Still, the entire endeavor baffled me as someone who arrived in Vegas in 1996 and bore witness to the implosions of the Hacienda, the Stardust, the Sands and the Frontier. All were pale imitations of their earlier glory having been left to decay and molder until blowing them to smithereens was the only rational Vegas-style thing to do with them. (OK, fine, only the Stardust and the Sands actually ever had any glory. Still.) Those were mercy killings.

Don’t get too attached to Vegas Strip casinos

The Mirage is not decrepit – and you know this because they’re not blowing it up. Yes, it had steadily shifted from the top-of-the-market when it opened in all its fabulousness in 1989 to a middle-tier option by the time it was 20. That’s when its owners, previously MGM Mirage, were opening the mind-boggling CityCenter and used the occasion to dump Mirage from their corporate name.

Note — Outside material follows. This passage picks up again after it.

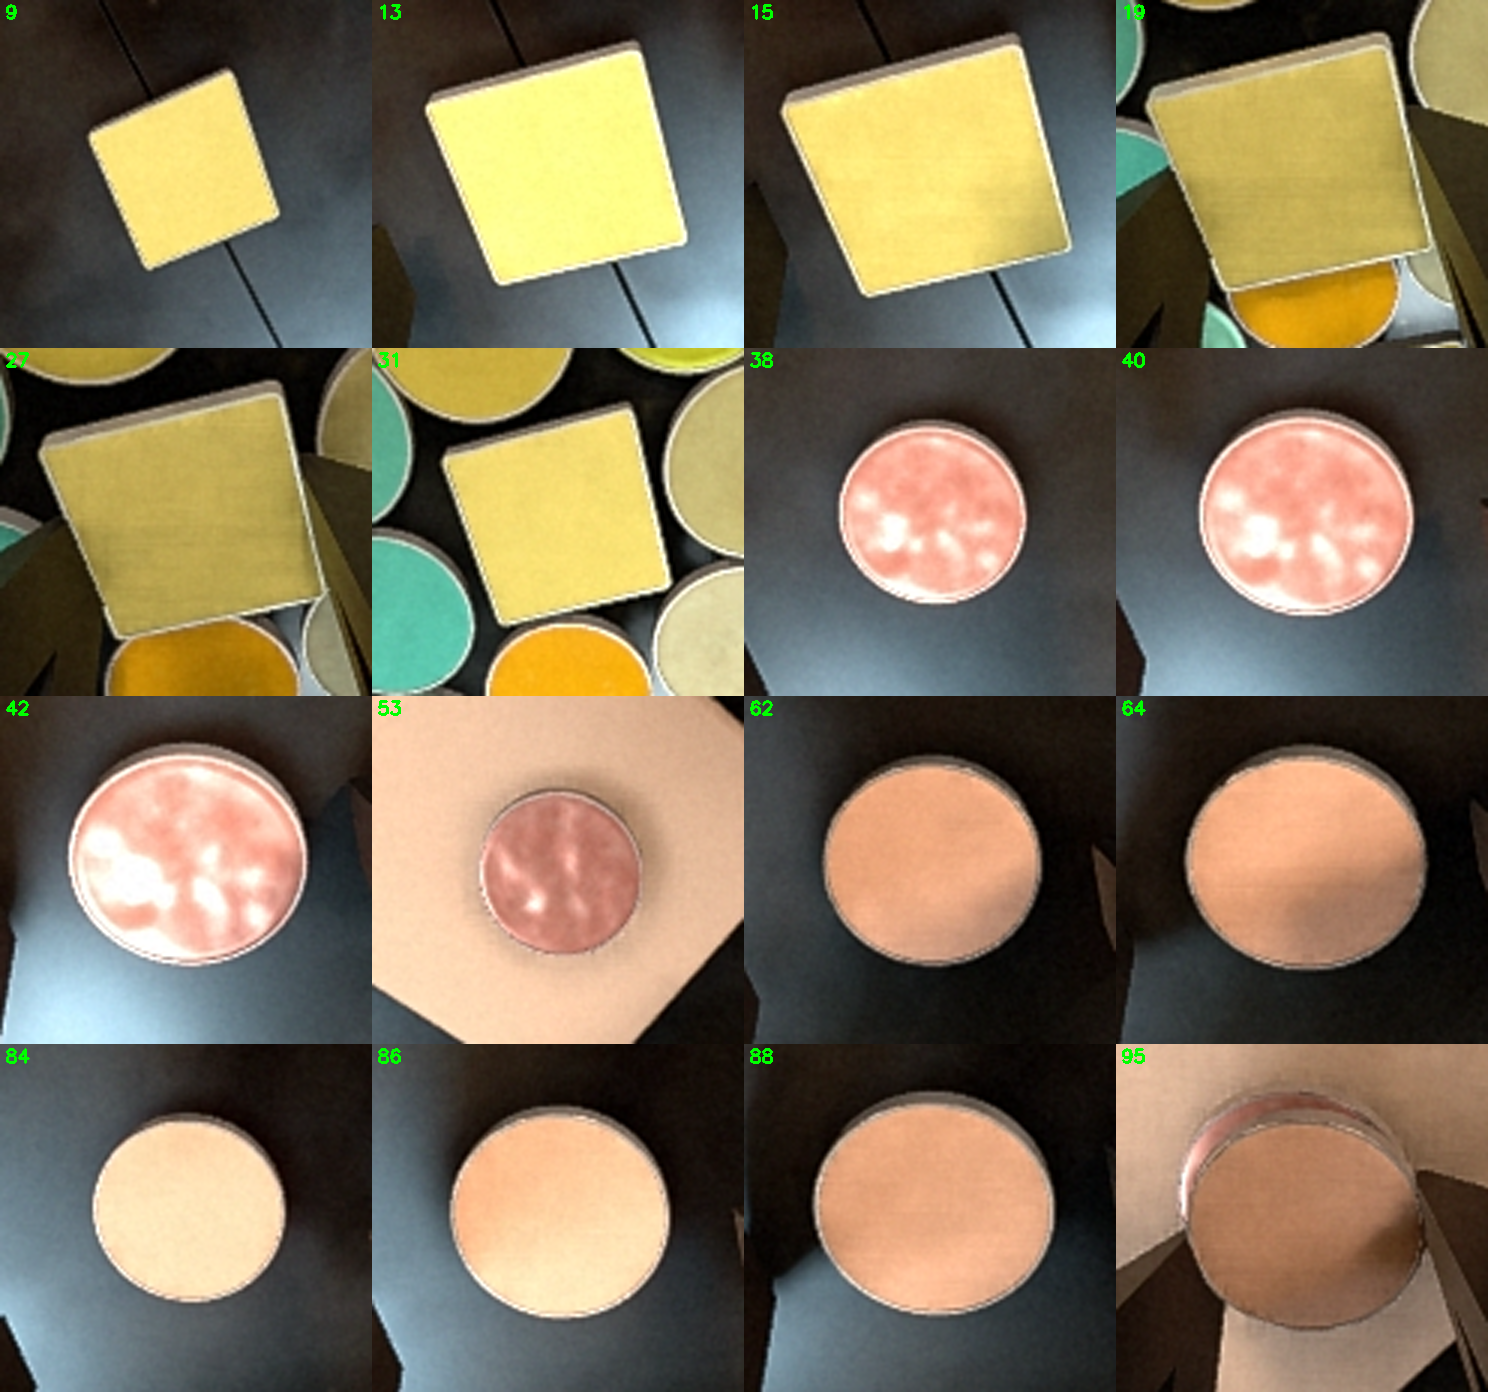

Still, it remains pretty popular. On VegasMate, the review app, the Mirage is the No. 7 most searched and most “added to trip plans” of all hotels over the past year, says the app’s owner and programmer Hunter Hillegas. (Bellagio is No. 1.) Listeners of the seminal Las Vegas podcast “Five Hundy By Midnight” have chimed in in droves with laments about all this, too, to which co-host Tim Dressen reminds them:

“Nothing on the Las Vegas Strip is permanent, and getting attached to anything on the Strip is sure to result in disappointment.”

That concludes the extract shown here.